Defendant, in his requested findings, acknowledged that the State had not filed the amended information in bad faith or to circumvent Rule 37. He contends, however, that since the language of Rule 37 is not ambiguous, it must be given its plain and ordinary meaning. State v. Tapia, 89 N.M. 221, 549 P.2d 636 (Ct.App.1976). He points out that the Committee Commentary to N.M.R.Crim.P. 37 emphasizes that only the Supreme Court may grant an extension of time for any delay not specified in Rule 37(b). Defendant’s reliance upon State v. Shaw, 98 N.M. 580, 651 P.2d 115 (Ct.App. 1982), to require rigid application of time limitations, is misplaced. Shaw was concerned with procedures governing prosecutions under the Interstate Agreement on Detainers, not with the application of Rule 37 to New Mexico’s charging procedures. A plain reading of Rule 37 presents no conflict with the State’s position that the six-month period began to run from the date of filing the amended information. See State ex rel. Delgado v. Stanley, supra.
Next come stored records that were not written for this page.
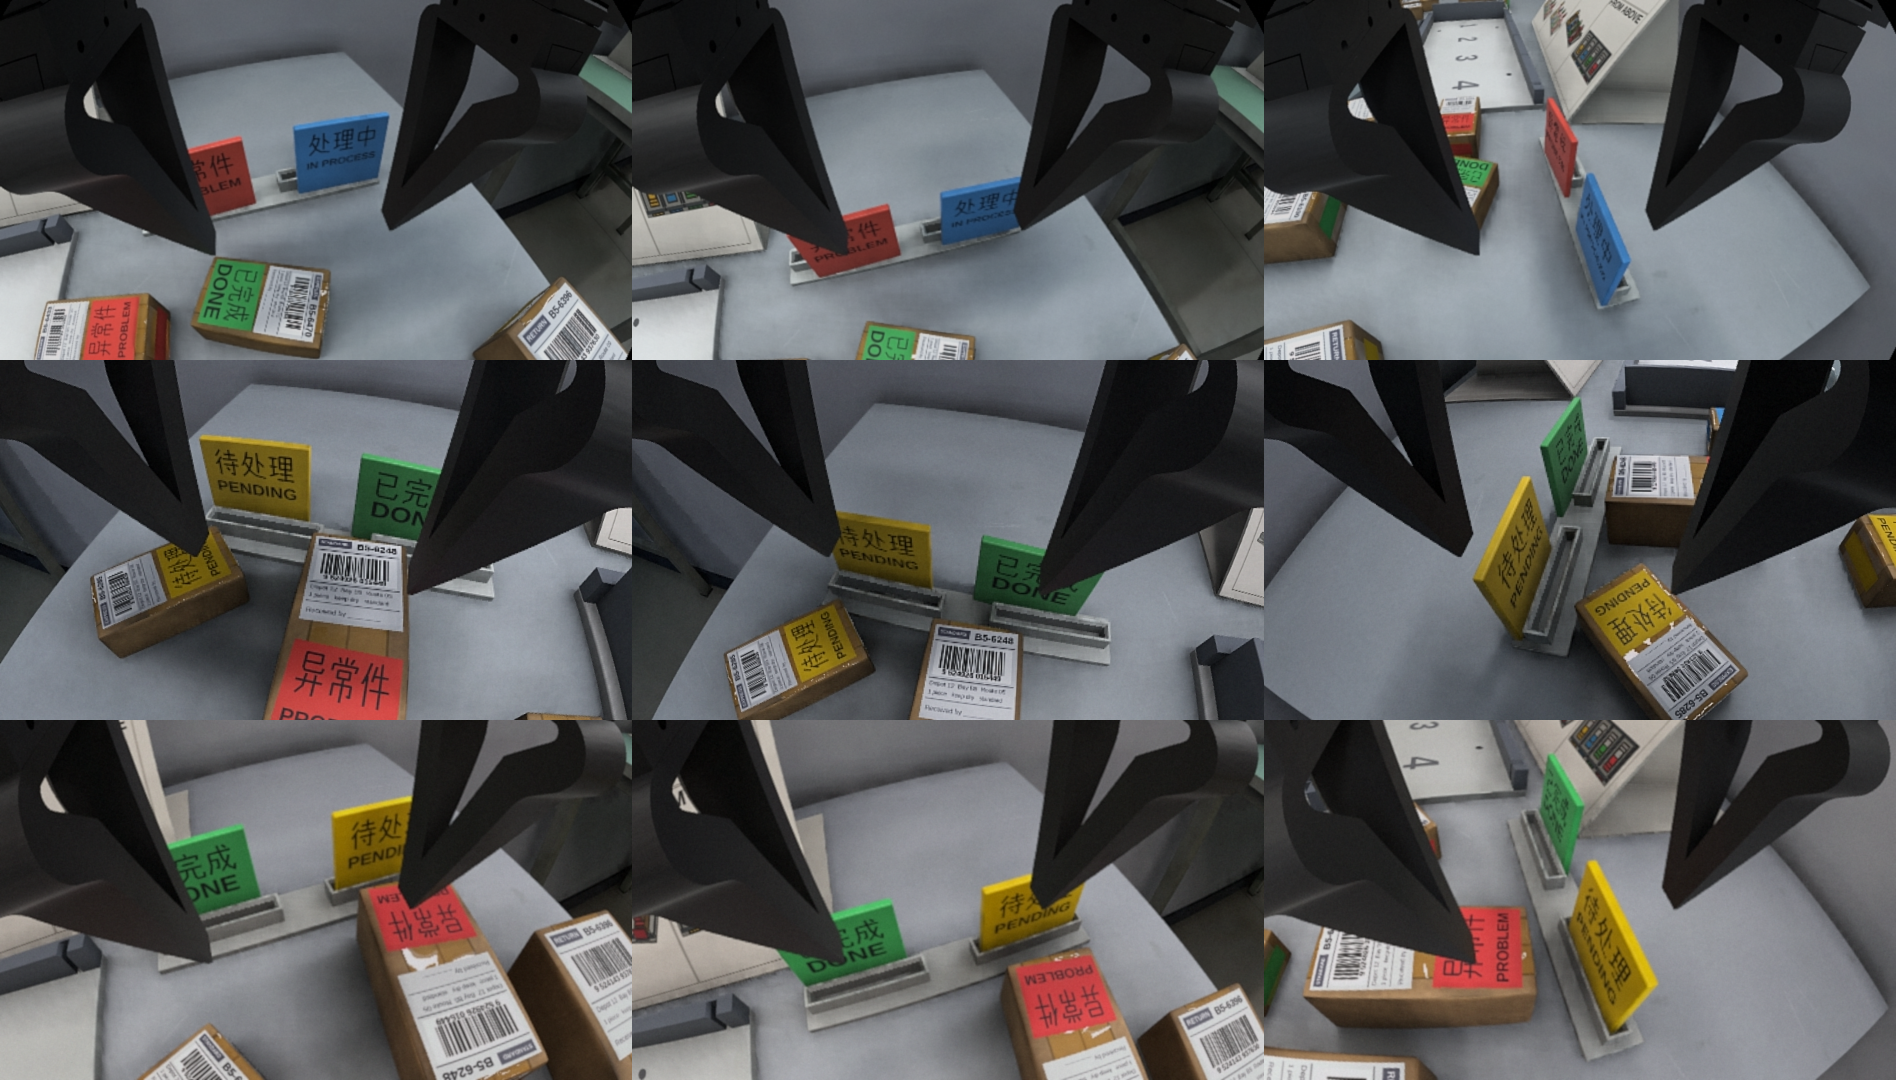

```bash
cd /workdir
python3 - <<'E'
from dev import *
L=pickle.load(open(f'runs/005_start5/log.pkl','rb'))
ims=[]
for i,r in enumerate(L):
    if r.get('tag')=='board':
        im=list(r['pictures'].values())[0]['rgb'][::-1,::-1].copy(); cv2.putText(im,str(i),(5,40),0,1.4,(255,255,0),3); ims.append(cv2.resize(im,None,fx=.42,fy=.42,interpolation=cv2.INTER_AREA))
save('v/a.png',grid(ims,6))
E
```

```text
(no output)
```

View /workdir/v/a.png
Defendant’s next response is based on case law construing the federal Speedy Trial Act, 18 U.S.C. § 3161(c)(1). He says, in his Answer Brief:
The defendant argues that an amended information supersedes an original information for pleading purposes, but that the calculation of speedy trial time does not begin anew with the filing of the amended information. The calculation of time is merely tolled during any intervening period during which the defendant is not in jeopardy.
The argument of defendant is not totally clear, but we assume he suggests there was no “intervening period during which the defendant [was] not in jeopardy” that could have been tolled in the instant case. He overlooks the unchallenged conclusion of the trial court that the charge in the amended criminal information was a new and different charge. The federal cases cited with respect to mere tolling rather than starting a limitation period anew are concerned with amended informations or indictments charging essentially the same offense as in the original charging instrument. Those cases, consequently, can have no countervailing effect upon the result we reach in this case.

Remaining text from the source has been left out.